Au vu de la place que prend la parole, peut-on se demander si, finalement, ce n’est pas le langage qui structure le film ?
La parole d’Aurélien est en effet le point d’ancrage du projet, et très vite il m’a semblé décisif de comprendre l’usage qu’il en faisait. Prise dans son ensemble, elle me renvoyait à quelque chose de constitutif de l’être humain, à une vibration, à une vitalité qui, chez lui, n’aurait pas été canalisée. son déchainement verbal charriait une énergie de bâtisseur qui, lorsqu’il opérait, donnait la sensation qu’il pouvait déplacer des montagnes, ce qui parfois, je le concède, faisait un peu peur. Si le langage demeurait comme pour tout le monde son principal moyen pour rejoindre l’autre, la façon dont il l’avait assimilé le soumettait à d’incessantes tempêtes, à un tangage permanent. en donnant la parole à Aurélien, en laissant éclore l’objet de son discours enfoui, c’est une part de son trouble autistique qui nous est révélée : sa discontinuité d’être, la question sourde de se sentir différent, l’inaptitude à comprendre intuitivement les systèmes symboliques. Mais peut-être qu’en miroir, il nous appartient d’interroger notre soi-disant normalité, de renverser nos postulats, nos habitudes, nos évidences.
Pourquoi avoir choisi de tourner particulièrement durant les ferias de Pampelune ?

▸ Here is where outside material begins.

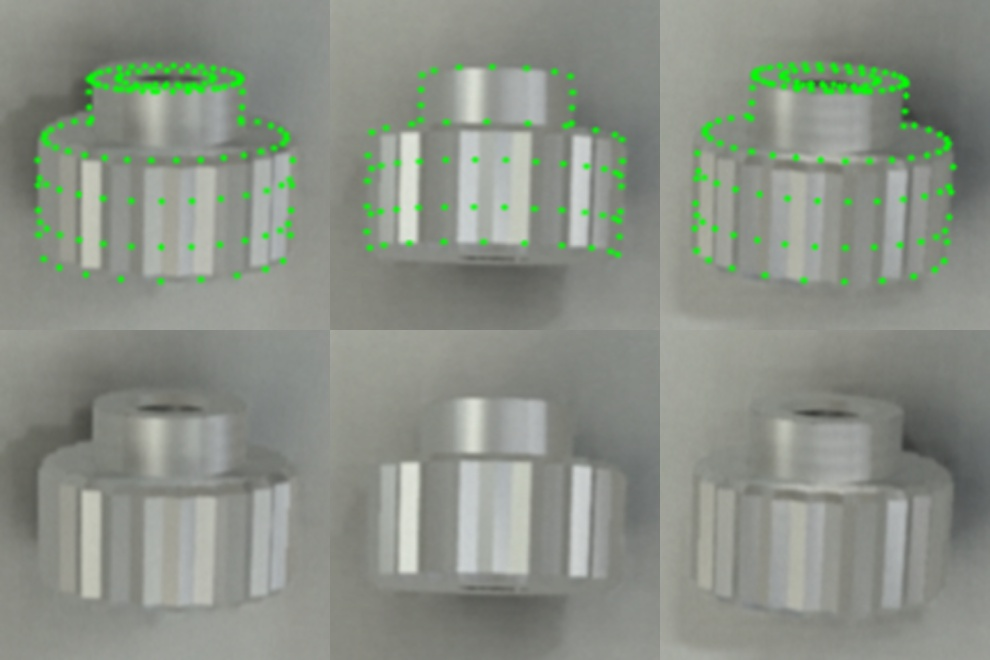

Je désirais sortir Aurélien de chez lui et trouver un lieu spécifique pour notre expédition, mon choix s’est porté sur cette immense manifestation populaire que sont les ferias de la San Fermin à Pampelune, et ce pour plusieurs raisons. troisième plus grande fête populaire du monde, le centre-ville devient chaque année un carrefour bouillonnant où plus d’un million et demi de personnes se croisent, toutes unies par le traditionnel habit blanc et le foulard rouge noué autour du cou. Avec ses ruelles étroites, circulaires, faussement semblables, Pampelune est un labyrinthe moderne que la foule compacte envahit, dressée comme un seul corps. Il me semblait significatif d’aller chercher un lieu aux confins du réel, afin que les énergies collectives qui s’y déploient puissent faire directement écho à ce qui se joue dans la vie d’Aurélien : le filmer seul au milieu des autres dans cet espace qui n’est autre que l’envers de son petit théâtre, solitaire et quotidien, un espace où le réel et l’allégorie ne font plus qu’un, et observer comment sa pensée se fraye un chemin, pareille à ces taureaux qu’on lâche dans les rues et qui bousculent tout sur leur passage.
Quelles sont les places respectives du scénario, du tournage et du montage dans la réalisation du film ? Est-ce qu’une étape a pris une place beaucoup plus importante qu’une autre ?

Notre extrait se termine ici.